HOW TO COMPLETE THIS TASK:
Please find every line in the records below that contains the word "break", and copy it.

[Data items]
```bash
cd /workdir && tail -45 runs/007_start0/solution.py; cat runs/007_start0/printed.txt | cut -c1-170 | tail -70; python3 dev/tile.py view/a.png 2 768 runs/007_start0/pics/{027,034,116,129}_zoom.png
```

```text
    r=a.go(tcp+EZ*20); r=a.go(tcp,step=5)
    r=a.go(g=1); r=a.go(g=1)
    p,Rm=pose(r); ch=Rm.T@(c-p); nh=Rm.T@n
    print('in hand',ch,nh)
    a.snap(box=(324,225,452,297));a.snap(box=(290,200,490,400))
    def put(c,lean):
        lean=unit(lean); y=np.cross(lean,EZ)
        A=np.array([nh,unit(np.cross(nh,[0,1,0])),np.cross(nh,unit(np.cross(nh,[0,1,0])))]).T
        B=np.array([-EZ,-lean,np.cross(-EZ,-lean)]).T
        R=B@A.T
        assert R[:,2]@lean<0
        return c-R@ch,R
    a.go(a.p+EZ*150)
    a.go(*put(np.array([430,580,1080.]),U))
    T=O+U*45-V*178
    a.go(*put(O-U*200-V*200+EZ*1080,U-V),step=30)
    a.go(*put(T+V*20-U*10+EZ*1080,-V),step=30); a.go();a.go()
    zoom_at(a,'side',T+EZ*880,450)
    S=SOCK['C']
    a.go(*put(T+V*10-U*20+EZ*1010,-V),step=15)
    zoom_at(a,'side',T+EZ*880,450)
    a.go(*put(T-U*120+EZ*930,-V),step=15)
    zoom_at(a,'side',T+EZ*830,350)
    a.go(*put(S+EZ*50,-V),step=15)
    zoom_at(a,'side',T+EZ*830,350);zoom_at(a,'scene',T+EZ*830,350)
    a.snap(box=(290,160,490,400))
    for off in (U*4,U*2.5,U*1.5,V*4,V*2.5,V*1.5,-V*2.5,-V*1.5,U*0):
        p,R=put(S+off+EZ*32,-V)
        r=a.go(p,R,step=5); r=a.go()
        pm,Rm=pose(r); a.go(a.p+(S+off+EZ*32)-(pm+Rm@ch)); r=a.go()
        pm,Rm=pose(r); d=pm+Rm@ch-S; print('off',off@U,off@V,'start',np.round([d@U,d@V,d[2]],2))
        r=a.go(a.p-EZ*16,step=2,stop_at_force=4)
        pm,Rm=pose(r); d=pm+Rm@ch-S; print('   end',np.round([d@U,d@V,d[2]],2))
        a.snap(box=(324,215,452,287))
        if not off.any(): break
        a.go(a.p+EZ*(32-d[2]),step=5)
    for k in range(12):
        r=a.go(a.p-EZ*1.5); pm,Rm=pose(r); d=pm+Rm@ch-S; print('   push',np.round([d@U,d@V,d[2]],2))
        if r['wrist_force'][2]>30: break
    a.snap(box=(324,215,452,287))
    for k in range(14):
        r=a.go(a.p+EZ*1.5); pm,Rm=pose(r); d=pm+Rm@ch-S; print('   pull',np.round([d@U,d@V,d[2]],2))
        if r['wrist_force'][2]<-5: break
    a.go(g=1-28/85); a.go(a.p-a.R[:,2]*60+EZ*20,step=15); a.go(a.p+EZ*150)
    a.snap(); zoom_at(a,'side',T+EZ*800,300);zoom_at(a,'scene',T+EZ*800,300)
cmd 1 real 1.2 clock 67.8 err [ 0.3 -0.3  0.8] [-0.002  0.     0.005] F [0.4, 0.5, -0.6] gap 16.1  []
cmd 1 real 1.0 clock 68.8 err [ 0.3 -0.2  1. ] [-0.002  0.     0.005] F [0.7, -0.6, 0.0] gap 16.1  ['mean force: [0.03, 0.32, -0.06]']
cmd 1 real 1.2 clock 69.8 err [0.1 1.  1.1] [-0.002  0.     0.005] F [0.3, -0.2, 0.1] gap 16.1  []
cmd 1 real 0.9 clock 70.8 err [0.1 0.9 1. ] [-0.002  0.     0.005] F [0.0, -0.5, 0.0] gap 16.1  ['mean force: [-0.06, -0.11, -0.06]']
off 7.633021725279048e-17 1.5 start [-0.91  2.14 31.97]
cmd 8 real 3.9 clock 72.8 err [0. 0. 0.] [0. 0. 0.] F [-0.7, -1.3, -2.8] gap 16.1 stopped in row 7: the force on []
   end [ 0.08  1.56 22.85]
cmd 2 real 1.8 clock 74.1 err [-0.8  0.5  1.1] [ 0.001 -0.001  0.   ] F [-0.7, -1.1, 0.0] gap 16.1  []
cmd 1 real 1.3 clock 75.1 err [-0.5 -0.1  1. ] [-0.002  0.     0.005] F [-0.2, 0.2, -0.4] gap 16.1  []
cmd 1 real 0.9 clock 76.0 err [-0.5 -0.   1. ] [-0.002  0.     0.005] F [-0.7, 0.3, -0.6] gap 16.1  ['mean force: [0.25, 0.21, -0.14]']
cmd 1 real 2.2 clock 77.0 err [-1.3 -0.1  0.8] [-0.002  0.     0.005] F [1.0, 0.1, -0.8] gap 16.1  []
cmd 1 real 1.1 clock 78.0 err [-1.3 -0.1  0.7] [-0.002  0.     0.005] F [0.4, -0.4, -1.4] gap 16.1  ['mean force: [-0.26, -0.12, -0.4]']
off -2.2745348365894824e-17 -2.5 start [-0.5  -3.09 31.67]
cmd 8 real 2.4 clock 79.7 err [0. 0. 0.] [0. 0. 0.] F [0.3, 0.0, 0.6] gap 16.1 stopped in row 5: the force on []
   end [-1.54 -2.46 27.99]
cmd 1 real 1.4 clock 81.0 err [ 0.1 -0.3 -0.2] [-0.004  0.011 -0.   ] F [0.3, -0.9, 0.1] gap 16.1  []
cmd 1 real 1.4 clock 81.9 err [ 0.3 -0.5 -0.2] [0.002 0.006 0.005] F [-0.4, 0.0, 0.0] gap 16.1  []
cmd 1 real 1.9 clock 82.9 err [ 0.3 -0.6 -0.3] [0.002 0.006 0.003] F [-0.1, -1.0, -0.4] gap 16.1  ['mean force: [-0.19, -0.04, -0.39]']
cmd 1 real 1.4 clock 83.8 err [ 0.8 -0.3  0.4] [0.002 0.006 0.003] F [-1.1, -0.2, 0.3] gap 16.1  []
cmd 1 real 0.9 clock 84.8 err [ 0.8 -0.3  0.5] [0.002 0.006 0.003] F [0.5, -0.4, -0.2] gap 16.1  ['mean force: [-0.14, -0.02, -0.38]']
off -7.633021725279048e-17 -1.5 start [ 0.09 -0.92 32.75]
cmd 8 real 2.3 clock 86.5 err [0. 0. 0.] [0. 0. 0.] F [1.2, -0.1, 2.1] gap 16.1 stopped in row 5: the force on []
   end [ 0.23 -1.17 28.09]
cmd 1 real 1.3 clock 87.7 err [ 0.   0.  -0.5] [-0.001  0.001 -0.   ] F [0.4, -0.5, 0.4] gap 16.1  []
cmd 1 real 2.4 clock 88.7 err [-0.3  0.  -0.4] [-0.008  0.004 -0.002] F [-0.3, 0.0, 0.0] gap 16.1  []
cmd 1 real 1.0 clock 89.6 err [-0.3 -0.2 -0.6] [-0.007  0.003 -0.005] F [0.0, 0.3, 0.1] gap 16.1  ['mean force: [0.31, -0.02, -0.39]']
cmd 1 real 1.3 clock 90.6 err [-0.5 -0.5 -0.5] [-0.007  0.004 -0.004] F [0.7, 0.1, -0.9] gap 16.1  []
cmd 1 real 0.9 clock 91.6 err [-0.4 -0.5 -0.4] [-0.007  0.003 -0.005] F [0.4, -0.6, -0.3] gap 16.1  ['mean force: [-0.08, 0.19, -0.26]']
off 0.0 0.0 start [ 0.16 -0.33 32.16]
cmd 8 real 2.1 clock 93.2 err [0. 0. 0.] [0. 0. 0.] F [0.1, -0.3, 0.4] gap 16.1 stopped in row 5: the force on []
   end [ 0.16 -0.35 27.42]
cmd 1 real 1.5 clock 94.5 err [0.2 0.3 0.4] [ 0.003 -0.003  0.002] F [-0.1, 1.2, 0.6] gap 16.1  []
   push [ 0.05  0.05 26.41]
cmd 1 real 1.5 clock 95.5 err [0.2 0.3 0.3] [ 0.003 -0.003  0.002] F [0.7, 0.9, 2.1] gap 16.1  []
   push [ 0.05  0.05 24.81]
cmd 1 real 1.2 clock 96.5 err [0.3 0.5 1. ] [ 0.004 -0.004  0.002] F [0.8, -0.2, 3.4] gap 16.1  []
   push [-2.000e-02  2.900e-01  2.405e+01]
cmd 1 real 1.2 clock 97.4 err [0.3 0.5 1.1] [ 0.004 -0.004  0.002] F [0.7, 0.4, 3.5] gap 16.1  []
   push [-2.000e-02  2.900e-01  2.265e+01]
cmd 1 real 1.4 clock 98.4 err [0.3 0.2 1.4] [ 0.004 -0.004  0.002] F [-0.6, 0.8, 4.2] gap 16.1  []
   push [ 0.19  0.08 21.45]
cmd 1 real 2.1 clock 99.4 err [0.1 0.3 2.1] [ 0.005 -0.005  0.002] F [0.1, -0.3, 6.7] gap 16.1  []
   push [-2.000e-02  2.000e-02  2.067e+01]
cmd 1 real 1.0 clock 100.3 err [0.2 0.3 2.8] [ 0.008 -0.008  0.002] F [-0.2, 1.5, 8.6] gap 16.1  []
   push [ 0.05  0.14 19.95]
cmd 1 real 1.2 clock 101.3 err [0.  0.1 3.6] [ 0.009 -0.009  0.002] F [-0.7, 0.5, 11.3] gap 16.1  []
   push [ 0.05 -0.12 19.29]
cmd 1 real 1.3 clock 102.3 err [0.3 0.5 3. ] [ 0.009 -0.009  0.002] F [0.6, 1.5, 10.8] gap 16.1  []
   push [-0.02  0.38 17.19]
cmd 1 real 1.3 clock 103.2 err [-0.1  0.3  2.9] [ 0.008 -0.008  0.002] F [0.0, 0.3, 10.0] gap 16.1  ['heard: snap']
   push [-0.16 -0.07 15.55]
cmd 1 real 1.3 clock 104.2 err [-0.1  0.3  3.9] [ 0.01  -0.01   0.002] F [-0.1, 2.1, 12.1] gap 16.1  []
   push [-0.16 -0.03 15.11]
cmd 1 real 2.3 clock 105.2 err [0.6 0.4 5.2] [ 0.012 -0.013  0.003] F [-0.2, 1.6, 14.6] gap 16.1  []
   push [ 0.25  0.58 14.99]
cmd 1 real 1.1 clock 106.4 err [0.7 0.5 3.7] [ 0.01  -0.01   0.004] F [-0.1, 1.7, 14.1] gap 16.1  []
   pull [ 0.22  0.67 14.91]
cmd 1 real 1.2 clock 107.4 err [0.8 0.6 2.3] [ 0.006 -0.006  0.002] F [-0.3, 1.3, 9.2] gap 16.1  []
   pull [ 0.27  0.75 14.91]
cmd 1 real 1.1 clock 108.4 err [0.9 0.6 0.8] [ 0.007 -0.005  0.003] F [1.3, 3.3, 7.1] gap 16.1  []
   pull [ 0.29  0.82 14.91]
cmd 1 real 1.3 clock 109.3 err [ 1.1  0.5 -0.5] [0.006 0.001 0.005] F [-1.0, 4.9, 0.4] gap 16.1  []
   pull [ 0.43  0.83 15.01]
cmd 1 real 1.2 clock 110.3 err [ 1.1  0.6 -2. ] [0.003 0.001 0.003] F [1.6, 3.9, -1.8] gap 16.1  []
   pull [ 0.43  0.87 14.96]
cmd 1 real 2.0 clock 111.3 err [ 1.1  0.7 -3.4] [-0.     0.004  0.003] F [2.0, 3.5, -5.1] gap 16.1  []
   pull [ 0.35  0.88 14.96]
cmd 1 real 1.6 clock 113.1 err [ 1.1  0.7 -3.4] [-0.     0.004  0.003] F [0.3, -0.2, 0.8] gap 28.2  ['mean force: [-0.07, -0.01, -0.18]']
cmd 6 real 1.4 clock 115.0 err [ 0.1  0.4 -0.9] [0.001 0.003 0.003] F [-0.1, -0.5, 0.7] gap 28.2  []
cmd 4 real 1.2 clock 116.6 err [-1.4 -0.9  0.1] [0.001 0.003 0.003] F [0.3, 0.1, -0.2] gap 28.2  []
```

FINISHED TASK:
        if not off.any(): break
        if r['wrist_force'][2]>30: break
        if r['wrist_force'][2]<-5: break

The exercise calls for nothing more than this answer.